新築の家が建った。家主である田中のデザインしたお気に入りの家であり、こだわりが詰まった家であった。休みの日ともなると、田中は愛しの我が家から埃や汚れの一切を排除する為、一日を掃除に費やす。部屋の隅々まで掃除機をかけ、ホウキを掃き、雑巾で乾拭きをする。掃除はそれだけにとどまらず、家の中の次は外、ガラス窓から外壁、そして屋根に至るまで濡れ雑巾で拭くのだった。


人々はそんな田中を変わり者扱いしたが、田中からすれば他人の目などどうでもよかったし、何より家を愛していたのだ。家に居る時が一番の幸せで、仕事と買い物以外では外出する事はなかった。


そんなある日、田中がいつものように外から自宅を愛でていると、ポツリポツリと雨が降ってきた。
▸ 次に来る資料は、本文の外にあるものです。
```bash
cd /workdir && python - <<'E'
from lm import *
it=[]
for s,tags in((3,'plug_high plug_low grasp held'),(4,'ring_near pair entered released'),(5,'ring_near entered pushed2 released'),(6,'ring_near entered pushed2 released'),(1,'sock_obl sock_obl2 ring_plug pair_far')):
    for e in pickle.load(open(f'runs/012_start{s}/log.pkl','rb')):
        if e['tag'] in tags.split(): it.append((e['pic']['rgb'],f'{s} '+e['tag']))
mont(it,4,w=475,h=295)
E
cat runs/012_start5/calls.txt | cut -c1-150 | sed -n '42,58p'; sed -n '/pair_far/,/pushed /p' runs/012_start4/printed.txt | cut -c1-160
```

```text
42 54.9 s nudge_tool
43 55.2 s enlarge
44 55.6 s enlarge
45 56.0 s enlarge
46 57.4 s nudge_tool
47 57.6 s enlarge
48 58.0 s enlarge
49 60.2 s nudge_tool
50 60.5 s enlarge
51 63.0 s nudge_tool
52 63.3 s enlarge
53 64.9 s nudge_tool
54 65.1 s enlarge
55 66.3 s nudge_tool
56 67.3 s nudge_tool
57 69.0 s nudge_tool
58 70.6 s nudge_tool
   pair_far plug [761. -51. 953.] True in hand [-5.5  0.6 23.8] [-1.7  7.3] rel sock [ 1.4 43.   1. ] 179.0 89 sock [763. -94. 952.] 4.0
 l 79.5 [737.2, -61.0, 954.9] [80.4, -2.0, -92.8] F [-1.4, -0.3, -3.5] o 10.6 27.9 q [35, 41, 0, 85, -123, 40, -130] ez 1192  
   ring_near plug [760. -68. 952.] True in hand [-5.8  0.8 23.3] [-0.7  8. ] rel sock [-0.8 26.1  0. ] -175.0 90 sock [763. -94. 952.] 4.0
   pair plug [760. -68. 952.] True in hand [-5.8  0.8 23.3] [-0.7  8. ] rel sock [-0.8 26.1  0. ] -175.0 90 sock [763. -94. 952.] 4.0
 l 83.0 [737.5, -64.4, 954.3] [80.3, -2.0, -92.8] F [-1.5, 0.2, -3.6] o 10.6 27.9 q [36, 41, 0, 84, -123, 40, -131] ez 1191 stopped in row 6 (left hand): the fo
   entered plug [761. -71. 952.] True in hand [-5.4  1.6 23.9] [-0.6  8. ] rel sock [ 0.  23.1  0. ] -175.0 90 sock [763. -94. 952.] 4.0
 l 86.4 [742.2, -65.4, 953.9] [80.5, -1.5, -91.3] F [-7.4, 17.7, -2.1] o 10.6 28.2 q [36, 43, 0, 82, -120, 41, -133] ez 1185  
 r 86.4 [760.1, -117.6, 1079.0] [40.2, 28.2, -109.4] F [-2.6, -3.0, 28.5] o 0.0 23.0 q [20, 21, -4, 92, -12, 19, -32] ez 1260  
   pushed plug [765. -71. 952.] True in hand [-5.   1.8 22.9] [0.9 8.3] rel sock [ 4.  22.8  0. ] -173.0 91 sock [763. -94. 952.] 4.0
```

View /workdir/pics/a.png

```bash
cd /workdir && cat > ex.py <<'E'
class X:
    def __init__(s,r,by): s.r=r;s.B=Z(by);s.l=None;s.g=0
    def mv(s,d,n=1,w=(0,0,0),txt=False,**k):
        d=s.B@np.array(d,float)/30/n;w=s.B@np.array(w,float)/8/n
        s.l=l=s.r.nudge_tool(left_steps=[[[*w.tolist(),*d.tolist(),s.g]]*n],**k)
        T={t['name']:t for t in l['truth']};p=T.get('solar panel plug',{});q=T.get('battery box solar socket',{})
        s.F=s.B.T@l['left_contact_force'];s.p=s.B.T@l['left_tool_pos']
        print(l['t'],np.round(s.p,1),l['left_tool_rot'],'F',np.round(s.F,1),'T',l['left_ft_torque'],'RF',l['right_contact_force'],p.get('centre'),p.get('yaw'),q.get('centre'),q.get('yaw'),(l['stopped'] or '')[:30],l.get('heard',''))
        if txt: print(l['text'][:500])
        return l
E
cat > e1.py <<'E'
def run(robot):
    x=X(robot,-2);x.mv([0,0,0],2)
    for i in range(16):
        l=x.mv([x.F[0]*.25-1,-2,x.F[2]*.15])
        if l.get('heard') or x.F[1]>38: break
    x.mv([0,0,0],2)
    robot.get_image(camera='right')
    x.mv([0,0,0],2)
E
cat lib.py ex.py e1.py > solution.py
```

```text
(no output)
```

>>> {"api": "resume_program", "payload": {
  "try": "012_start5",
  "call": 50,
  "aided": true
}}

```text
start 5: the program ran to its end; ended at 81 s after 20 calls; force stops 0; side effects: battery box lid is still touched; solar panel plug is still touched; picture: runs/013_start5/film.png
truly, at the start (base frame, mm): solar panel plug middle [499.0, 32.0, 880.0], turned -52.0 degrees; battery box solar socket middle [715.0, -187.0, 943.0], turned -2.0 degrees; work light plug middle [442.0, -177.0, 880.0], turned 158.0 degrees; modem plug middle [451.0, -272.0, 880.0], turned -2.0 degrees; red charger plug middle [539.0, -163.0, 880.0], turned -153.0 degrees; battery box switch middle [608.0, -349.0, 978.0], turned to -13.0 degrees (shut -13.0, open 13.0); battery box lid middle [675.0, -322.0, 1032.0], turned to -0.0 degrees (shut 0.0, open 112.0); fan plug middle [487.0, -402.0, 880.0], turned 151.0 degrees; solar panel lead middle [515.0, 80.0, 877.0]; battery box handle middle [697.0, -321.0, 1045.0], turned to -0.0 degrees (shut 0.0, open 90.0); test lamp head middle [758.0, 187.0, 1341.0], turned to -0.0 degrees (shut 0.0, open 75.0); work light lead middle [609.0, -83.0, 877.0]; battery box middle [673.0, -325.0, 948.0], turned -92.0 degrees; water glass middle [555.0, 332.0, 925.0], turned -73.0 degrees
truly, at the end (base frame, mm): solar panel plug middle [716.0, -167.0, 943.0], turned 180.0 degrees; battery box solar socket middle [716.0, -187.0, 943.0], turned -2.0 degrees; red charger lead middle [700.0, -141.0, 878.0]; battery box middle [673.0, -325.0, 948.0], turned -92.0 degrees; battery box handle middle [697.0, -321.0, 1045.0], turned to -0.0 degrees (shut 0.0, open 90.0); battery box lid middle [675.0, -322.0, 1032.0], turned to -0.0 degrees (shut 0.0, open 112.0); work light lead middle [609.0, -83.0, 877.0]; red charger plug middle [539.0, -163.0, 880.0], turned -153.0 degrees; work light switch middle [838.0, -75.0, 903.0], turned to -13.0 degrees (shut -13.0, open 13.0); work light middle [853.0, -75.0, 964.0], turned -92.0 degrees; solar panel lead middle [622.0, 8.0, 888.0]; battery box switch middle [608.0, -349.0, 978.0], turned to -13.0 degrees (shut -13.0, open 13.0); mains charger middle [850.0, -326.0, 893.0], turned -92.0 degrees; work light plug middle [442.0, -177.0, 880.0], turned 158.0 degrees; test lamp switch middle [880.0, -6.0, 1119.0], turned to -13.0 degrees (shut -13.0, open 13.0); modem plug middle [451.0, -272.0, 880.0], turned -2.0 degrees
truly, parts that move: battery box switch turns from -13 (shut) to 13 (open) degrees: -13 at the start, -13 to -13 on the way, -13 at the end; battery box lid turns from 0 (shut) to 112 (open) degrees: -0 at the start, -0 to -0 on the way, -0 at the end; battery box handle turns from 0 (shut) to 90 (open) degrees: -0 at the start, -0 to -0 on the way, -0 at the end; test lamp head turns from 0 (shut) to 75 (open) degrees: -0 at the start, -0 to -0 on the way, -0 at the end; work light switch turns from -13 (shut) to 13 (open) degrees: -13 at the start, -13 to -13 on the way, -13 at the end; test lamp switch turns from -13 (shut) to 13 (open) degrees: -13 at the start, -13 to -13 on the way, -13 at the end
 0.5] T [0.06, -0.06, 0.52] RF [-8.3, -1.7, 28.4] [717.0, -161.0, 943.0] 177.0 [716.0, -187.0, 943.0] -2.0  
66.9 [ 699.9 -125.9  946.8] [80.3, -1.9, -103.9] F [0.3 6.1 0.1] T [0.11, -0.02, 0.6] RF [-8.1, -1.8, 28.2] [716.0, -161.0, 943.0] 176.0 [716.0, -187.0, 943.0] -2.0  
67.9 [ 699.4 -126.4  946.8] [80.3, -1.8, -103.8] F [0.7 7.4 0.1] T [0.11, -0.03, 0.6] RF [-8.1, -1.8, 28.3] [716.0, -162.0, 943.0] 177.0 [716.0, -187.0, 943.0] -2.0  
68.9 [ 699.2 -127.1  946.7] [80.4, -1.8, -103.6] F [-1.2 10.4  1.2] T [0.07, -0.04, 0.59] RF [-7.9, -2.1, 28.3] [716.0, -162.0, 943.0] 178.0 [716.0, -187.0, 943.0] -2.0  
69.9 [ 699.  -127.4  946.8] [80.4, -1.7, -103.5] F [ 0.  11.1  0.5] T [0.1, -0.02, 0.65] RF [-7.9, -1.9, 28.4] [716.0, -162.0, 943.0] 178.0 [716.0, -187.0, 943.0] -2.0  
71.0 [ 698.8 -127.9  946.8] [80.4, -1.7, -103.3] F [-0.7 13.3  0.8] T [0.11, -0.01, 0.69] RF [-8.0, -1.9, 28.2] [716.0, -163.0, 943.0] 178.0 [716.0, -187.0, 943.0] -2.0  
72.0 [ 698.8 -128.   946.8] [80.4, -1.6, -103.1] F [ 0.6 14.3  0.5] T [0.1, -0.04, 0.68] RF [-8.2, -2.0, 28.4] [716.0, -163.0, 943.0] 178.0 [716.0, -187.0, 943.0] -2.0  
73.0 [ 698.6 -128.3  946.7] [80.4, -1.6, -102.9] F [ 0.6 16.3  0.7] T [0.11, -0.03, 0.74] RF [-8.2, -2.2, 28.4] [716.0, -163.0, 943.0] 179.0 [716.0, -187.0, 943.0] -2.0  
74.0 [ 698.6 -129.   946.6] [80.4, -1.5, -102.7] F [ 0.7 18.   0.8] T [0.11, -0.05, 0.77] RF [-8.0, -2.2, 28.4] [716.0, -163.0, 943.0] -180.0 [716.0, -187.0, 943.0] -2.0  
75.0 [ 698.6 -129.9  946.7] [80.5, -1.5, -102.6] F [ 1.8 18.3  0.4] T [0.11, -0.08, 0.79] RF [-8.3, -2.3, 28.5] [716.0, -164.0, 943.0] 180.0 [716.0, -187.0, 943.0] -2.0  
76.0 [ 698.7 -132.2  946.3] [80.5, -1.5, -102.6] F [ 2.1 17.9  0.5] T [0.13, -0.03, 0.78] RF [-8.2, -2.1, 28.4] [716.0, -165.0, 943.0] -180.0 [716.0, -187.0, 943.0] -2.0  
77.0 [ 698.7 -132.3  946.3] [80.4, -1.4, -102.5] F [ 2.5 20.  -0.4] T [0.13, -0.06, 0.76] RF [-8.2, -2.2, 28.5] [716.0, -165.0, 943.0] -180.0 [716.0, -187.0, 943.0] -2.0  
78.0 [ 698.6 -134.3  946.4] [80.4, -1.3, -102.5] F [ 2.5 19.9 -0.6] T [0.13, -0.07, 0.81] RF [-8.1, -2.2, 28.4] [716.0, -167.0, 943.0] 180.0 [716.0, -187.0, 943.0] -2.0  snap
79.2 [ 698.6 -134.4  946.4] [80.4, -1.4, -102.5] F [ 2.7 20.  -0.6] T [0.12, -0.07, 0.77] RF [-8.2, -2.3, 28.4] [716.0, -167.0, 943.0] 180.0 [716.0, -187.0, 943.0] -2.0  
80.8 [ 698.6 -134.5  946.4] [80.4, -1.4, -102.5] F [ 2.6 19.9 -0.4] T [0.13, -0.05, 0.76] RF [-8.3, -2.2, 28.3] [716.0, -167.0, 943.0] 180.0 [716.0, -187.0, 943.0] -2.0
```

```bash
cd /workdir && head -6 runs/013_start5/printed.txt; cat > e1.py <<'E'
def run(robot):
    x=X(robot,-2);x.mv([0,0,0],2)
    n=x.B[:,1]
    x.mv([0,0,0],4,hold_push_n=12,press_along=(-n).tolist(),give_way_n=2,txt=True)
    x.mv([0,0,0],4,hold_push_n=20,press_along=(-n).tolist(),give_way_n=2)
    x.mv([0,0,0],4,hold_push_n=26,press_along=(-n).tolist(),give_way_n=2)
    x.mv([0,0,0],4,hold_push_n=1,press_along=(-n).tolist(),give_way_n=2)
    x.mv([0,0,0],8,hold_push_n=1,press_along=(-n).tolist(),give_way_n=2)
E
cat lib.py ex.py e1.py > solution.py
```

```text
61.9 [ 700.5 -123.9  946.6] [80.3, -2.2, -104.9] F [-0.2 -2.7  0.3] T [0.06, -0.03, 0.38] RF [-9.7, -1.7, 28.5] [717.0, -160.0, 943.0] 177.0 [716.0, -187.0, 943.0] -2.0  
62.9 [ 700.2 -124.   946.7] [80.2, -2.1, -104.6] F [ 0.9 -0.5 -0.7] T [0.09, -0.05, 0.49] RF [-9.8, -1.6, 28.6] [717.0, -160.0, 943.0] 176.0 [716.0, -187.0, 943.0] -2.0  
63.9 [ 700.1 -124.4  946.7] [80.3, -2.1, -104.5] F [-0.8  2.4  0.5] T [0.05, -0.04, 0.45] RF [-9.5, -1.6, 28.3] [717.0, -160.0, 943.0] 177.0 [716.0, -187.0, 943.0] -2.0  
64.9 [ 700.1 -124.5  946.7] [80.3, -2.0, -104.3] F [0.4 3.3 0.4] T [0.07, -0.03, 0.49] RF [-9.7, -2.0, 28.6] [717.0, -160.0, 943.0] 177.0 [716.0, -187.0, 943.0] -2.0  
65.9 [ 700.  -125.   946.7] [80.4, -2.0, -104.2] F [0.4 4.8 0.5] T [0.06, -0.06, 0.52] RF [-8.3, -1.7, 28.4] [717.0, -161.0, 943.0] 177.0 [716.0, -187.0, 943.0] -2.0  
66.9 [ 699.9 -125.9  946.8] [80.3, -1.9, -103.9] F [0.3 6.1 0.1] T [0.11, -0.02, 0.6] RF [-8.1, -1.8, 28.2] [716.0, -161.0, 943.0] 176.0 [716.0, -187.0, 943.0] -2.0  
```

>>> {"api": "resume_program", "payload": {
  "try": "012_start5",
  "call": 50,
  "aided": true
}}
「大変だ!! 雨が降ってきたぞ、家が濡れてしまう!!」


田中は慌てて自宅に入ると、廊下の壁にあるスイッチを押した。すると、屋根の一部分が開き、そこから巨大な傘が出現し、巨大傘は雨から家を守る為に家を覆った。まさに、家用傘である。万事、こんな事もあろうと田中は備えていたのだ。


田中は再び外に出ると、「傘を差す我が家も良いな」とご満悦で頷いた。